The book consists of short but rare biographical portraits of 16 famous classical musicians of India who played not only a significant but a resurgent role in popularising Indian music. This began first with a newly curious, culture sensitive Indian listener then increasingly all across the world. The present profiles are based on personal interviews taken by the author and most of these were published in The Illustrated Weekly of India, a Times of India publication, in the late nineteen fifties.

About the Author

Uma Vasudev is a popular Indian critic, journalist and novelist, and a well renowned columnist on political and cultural issues. She was the Editor of India Quarterly, the journal of the Indian Council of World Affairs and the Editor of India Today, as well as of her own magazine, Surge International. She is known for her distinctive style and approach, and has written several books, made documentaries, and directed television serials.

Preface

It was the age of the resurgence of Indian art consciousness. The fifties in independent India, free of a foreign yolk, revelling in its traditions, finding roots back in time. It was also, particularly, the age of the resurgence of Indian classical music-and to be aware, as William Wordsworth wrote about the time of the French revolution:

Bliss it was in that dawn to be alive

But to be young was very heaven

Ours, however, was not the celebration of the death of an old order, as it was politically for the French, but a celebration after India became free, of an exciting, old heritage of the arts which began to unfold in its myriad forms.
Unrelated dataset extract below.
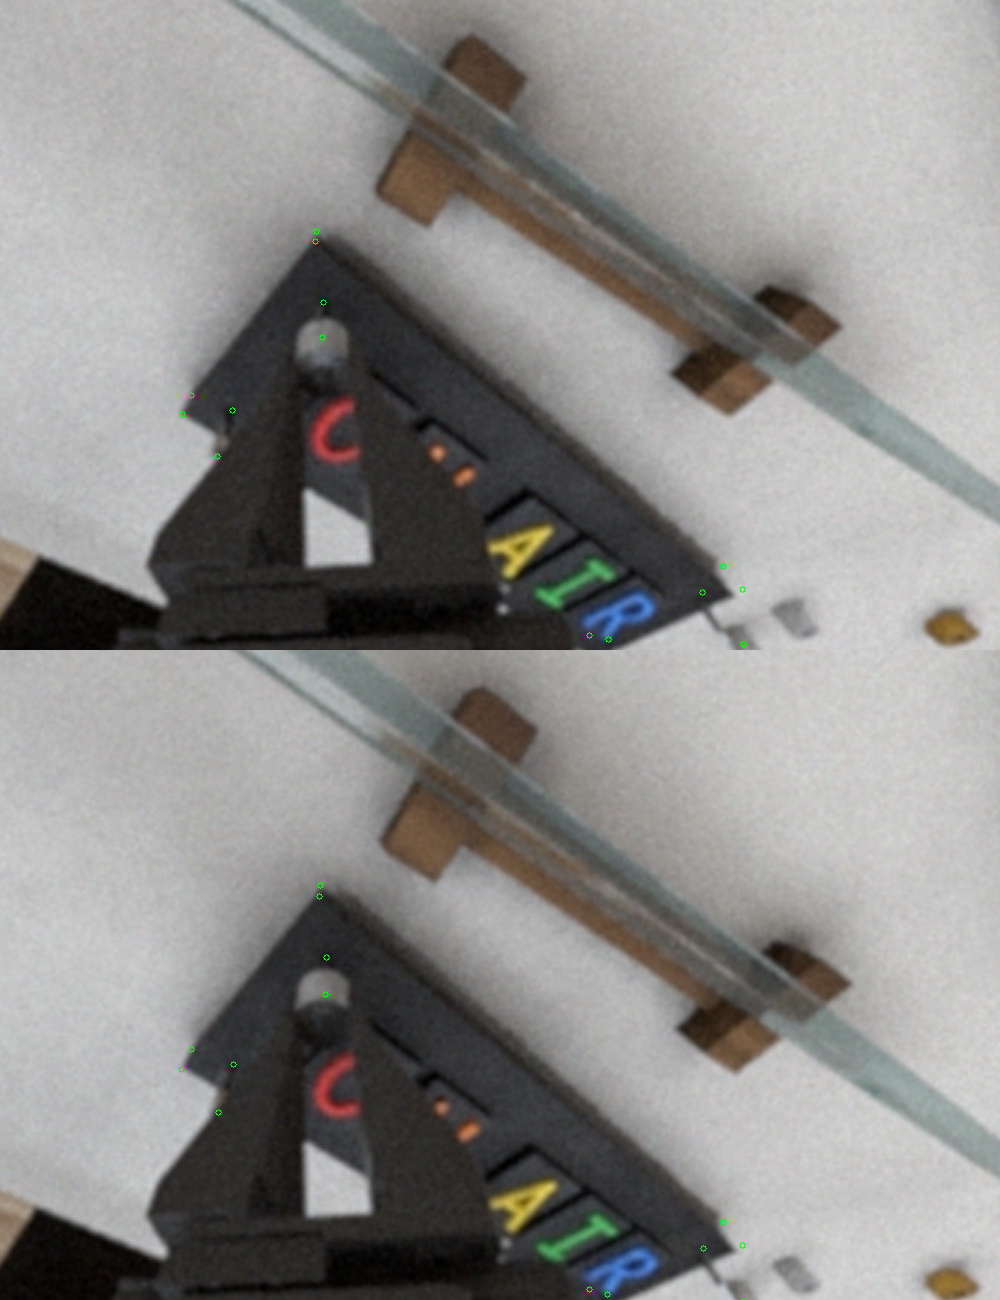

Of this, classical music was of the dominant order. Lahore, known before the partition of India as the Paris of the East, was home to the classical arts, even to having the very first Gandharva Mahavidyalaya, set up in 1931 for the promotion of classical music and dance. It lost its position post-partition to Bombay (now Mumbai), Calcutta (Kolkata) and now Dilli (New Delhi), as the epicentre of the classical arts. This was primarily because Delhi also became home to the three Akademies of Art, Literature, Music and Dance set up by an arts conscious political leadership.